One Day (Siempre el mismo día) (Lone Scherfig, 2011)

Un solo día. Tres personas.

Lone Scherfig, que ha aprendido del todo a pulir sus imágenes hasta conseguir que todas ellas destilen un gusto abrumador, que todas resulten atractivas y evocadoras. Su anterior filme, An Education, parecía apuntar en ella un salto de calidad que se ha desvanecido con esta nueva película, en la línea mediocre y lacrimógena del resto de su filmografía.

Anne Hathaway, esa actriz cuya imagen personal está siempre por encima del personaje que interpreta. Esa que puede llevar gafas ridículas durante una escena como apología de su falta de prejuicios, pero sólo porque sabe que en la siguiente escena podrá lucir todos sus encantos con una doble moral desbordante. Sus tics interpretativos, su manera de moverse o de bromear, el tipo de papeles que escoge, todo está encaminado a considerar toda su filmografía como la representación de un solo papel: el suyo propio. El sentimiento de impostura con Hathaway en la pantalla es tan fuerte que ayuda a desvelar la condición de romance insustancial de la película. Una historia más, una historia cualquiera.

Jim Sturgess, el partenaire menos indicado. Un actor que no ha aprendido aún a evitar las muecas constantes para demostrar en todo momento lo atractivo que es, en detrimento de su personaje.

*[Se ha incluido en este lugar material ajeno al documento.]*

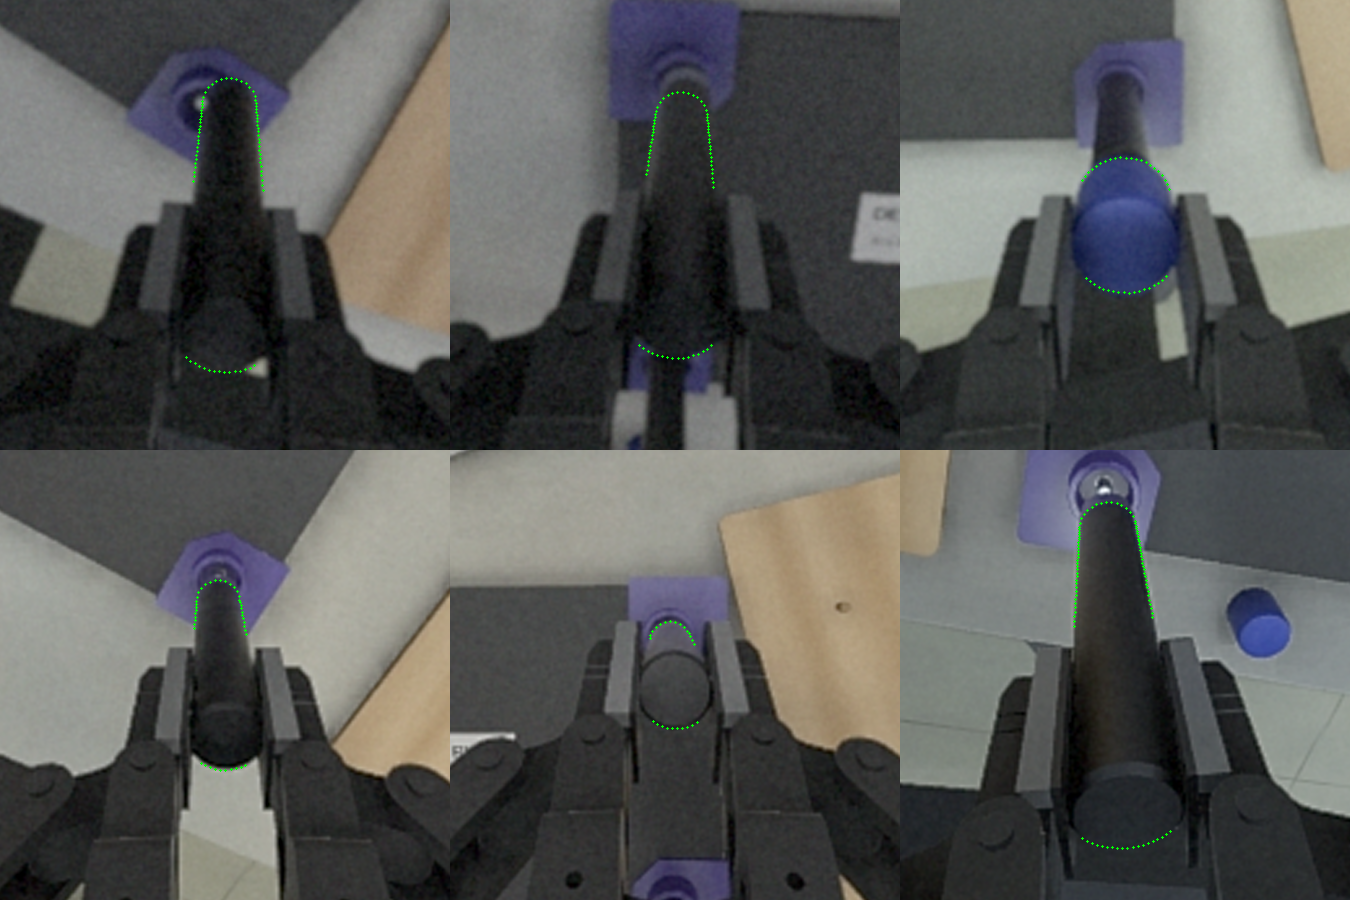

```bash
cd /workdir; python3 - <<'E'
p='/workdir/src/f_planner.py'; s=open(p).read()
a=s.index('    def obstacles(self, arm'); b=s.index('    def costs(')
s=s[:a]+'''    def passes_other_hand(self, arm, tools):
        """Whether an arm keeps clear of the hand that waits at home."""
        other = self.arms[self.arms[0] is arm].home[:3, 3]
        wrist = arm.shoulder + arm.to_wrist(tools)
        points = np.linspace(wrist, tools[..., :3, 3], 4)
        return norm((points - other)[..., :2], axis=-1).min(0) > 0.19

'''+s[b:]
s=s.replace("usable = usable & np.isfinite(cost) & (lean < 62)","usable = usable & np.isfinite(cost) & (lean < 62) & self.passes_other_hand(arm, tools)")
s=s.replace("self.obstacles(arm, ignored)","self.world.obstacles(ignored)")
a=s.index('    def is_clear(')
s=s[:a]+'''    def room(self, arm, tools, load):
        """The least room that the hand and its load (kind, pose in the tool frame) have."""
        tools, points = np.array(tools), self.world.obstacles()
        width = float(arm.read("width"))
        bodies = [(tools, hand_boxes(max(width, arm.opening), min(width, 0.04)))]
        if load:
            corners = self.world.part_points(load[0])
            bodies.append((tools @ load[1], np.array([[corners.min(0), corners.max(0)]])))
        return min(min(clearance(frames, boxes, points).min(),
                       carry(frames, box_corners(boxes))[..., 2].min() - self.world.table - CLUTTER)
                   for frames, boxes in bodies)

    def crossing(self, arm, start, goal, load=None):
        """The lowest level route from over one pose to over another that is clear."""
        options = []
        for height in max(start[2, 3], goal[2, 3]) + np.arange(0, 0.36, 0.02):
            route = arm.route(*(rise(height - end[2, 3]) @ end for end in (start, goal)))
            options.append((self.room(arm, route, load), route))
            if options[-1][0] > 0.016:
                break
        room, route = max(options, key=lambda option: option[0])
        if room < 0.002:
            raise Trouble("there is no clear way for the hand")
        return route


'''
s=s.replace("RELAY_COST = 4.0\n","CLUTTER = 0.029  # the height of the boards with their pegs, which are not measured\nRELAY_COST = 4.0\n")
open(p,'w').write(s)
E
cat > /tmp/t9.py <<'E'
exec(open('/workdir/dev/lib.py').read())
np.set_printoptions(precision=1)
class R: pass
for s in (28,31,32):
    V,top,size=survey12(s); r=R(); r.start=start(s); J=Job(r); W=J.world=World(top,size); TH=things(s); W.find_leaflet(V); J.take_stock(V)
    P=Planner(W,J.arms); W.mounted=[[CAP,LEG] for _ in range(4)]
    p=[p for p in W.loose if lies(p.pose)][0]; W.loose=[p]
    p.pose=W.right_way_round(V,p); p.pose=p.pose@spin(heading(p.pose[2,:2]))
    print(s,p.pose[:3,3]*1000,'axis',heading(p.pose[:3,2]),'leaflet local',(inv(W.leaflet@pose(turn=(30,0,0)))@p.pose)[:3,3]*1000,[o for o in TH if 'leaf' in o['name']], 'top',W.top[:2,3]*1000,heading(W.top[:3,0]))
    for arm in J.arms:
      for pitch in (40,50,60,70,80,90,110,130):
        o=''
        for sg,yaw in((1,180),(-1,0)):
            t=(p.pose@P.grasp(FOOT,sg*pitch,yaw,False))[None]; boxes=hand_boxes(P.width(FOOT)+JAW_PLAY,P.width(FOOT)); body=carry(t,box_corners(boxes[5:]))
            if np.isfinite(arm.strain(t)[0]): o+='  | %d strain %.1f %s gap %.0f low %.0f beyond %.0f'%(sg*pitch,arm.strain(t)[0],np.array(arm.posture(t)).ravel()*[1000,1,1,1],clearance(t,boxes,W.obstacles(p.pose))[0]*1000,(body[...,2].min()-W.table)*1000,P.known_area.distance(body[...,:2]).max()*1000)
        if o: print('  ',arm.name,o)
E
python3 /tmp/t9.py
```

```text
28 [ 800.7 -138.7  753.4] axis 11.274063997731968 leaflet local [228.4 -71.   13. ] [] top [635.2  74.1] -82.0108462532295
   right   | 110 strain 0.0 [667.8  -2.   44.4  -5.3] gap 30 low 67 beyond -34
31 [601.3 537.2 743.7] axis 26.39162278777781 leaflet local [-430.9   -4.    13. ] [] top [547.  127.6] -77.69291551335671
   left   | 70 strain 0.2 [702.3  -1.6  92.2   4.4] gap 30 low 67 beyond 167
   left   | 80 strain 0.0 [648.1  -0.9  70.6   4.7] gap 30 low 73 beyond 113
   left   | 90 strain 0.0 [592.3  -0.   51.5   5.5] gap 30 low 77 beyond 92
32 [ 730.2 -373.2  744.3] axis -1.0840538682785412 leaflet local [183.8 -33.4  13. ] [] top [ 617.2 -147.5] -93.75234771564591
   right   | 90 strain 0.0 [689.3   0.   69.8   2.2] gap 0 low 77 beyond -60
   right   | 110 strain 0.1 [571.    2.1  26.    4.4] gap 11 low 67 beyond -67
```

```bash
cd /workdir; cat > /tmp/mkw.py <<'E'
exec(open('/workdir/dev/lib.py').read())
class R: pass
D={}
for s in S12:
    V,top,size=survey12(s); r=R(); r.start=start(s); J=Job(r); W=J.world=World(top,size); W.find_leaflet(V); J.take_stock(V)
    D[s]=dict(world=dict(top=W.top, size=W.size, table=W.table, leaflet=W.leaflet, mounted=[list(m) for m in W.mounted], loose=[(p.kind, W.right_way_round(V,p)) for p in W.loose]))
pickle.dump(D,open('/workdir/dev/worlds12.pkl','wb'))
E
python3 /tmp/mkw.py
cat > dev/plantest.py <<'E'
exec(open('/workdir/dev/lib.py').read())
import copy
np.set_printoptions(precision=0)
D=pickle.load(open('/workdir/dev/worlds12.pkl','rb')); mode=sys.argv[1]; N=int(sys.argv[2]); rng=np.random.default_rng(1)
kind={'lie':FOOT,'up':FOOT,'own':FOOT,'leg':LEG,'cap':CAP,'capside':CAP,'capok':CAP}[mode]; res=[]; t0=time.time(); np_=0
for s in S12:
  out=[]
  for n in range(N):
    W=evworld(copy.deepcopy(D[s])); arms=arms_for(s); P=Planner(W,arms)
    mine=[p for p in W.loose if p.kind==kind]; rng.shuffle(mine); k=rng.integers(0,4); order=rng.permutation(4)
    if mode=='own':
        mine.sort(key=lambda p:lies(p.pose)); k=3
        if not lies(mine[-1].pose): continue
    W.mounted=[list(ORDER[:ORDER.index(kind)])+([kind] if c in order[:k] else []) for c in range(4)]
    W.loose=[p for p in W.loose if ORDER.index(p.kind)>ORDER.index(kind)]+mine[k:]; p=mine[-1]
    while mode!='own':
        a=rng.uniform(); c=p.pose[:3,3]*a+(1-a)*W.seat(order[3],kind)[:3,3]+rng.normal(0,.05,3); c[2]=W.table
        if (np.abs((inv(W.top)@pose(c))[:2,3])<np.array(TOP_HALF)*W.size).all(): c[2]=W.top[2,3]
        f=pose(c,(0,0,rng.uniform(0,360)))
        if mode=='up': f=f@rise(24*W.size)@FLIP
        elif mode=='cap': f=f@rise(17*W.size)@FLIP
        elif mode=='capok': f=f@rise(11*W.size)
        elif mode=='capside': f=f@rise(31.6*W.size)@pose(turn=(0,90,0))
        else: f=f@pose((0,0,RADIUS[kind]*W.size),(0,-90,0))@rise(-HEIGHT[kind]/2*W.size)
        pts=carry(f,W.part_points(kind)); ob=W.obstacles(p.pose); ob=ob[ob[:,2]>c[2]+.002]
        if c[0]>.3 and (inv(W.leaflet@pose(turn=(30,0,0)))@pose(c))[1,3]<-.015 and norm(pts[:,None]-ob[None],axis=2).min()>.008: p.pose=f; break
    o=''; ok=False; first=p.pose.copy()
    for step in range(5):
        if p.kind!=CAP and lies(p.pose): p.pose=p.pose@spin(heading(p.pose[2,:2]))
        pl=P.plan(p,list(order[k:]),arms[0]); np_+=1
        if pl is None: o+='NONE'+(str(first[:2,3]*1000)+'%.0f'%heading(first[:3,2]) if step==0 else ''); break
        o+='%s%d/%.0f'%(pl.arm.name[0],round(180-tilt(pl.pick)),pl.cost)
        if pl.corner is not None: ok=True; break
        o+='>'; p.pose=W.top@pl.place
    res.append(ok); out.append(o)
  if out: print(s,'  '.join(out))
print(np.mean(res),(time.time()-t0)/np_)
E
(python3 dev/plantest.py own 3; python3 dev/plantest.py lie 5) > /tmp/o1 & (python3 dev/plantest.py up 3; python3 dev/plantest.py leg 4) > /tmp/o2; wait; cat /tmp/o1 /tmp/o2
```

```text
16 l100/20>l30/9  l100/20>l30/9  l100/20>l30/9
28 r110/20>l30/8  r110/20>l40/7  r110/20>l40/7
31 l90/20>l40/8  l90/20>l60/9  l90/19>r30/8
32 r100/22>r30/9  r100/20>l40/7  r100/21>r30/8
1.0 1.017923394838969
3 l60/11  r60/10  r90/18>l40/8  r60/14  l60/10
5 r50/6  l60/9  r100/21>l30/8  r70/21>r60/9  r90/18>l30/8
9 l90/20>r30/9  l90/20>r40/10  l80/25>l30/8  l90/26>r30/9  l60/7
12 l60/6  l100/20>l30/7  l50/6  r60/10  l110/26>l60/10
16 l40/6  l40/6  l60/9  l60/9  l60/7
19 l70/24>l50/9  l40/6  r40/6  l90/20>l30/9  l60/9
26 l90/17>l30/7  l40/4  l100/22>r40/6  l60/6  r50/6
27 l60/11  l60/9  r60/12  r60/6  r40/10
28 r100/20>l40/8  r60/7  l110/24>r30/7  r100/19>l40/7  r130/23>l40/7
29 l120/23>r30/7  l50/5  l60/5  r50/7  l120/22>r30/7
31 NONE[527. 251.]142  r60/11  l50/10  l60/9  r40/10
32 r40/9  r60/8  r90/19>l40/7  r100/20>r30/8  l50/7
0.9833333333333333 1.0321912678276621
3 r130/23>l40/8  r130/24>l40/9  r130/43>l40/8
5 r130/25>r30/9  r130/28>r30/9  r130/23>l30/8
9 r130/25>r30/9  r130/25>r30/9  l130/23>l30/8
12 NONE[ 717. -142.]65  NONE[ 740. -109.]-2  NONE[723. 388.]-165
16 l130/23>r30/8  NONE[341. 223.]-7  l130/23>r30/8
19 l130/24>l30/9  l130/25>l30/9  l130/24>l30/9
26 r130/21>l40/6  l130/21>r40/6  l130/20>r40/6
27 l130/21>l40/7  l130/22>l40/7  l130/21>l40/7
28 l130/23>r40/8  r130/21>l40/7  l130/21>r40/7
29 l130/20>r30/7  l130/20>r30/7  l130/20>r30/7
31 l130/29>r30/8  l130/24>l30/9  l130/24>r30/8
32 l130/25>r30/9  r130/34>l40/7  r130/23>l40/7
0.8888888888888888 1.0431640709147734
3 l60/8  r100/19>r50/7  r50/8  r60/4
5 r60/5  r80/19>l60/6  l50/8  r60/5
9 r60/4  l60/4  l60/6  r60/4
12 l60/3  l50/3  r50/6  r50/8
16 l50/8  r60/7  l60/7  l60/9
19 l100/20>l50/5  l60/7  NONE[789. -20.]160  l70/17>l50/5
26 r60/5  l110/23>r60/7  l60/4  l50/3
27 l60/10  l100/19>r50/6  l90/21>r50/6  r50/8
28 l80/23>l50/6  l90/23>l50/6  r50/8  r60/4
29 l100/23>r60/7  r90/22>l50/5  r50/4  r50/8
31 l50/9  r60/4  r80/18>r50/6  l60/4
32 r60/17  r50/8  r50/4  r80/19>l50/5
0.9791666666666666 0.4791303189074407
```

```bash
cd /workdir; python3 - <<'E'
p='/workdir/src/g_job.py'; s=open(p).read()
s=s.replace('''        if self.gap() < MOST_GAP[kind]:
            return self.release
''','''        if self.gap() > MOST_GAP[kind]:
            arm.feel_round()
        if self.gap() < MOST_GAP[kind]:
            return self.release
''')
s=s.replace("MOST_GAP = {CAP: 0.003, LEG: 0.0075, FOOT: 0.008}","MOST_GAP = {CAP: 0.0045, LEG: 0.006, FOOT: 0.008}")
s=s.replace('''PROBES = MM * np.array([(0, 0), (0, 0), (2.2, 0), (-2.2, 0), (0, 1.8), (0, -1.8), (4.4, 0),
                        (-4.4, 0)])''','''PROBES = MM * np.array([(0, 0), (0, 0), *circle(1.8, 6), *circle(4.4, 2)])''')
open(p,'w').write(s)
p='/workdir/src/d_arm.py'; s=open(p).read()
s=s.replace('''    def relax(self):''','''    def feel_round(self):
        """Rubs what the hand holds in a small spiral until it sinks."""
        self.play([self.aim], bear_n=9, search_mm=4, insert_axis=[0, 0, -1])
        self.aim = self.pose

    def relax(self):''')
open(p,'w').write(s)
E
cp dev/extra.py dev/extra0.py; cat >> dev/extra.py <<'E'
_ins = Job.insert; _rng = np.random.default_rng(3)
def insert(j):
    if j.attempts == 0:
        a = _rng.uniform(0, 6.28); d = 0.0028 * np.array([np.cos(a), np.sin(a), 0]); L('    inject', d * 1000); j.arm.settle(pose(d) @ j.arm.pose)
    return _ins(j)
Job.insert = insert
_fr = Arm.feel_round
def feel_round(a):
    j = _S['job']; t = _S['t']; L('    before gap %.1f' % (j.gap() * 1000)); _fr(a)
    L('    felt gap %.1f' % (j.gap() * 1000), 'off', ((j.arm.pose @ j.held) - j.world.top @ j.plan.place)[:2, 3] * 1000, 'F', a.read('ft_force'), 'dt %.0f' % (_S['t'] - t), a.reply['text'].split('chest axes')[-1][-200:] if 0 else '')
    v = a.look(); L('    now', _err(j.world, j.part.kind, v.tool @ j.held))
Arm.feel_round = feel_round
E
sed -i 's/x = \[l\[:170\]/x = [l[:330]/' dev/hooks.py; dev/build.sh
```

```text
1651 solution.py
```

El joven ni siquiera se permite un segundo de interpretación ante las situaciones especialmente dramáticas o emotivas que vive aquel al que debe encarnar. Si hay que ser un seductor deberé serlo hasta las últimas consecuencias, debió pensar mientras lo filmaban.

Sólo tres personas, con ninguna química entre ellas. Sólo dos actores, que comparten conjuntamente absolutamente todos los planos de la película, lo cual la hace tan plana como ensimismada, tan torpe como evidente, tan empalagosa como ridícula.

One Day pertenece a una cierta clase de cine detestable, esa que te empuja a llorar sin motivo alguno, la que no lleva dentro ninguna moraleja ni discurso, el cine más inofensivo, el más dañino, el que peor educa, y el que más hace sentir que la visión ha sido tiempo perdido. Habla de una visión del amor visto por una quinceañera pasada por el filtro de una inexistente madurez que no ha sabido descifrar que el amor de verdad no pende sólo de las sensaciones físicas ni de las pulsiones de los cuerpos.

Como ocurre no pocas veces, su directora confunde el amor romántico y sublime con el castigo personal, la entrega personal física y espiritual con una entrega desmedida a la idea y el ideal del amor, sea quien sea a quien tengamos delante. La banalidad campa a sus anchas en un relato tan tramposo que, ante su falta de valentía, decide relatar un solo día del año en cada secuencia, como si el salto impusiera algún tipo de inteligencia narrativa.

La cansina fecha en la que acontece la acción comienza a pasearse por la pantalla de las maneras más ingeniosas jamás concebidas. Uno se termina preguntando qué fue primero, si la necesidad de crear unos rótulos ingeniosos para contar la historia, o la necesidad de buscar una historia cualquiera para insertar semejante genialidad de rótulos.

No es momento de lamentar demasiado la enésima demostración de los dos protagonistas que están hechos sólo para cierto tipo de público muy poco exigente con lo que ve. Al fin y al cabo es decisión de cada uno con qué tipo de cine se alimenta a sí mismo. Lo lamentable es enfrentar esta película con la anterior de su autora, y comprobar que aquello fue una milagrosa confabulación de estados de gracia que ya no volverá a repetirse.

Mientras tanto, hay que aprender a descifrar las trampas de películas tan exquisitamente engañosas como One Day. Y una vez descifradas, aprender a huir de ellas.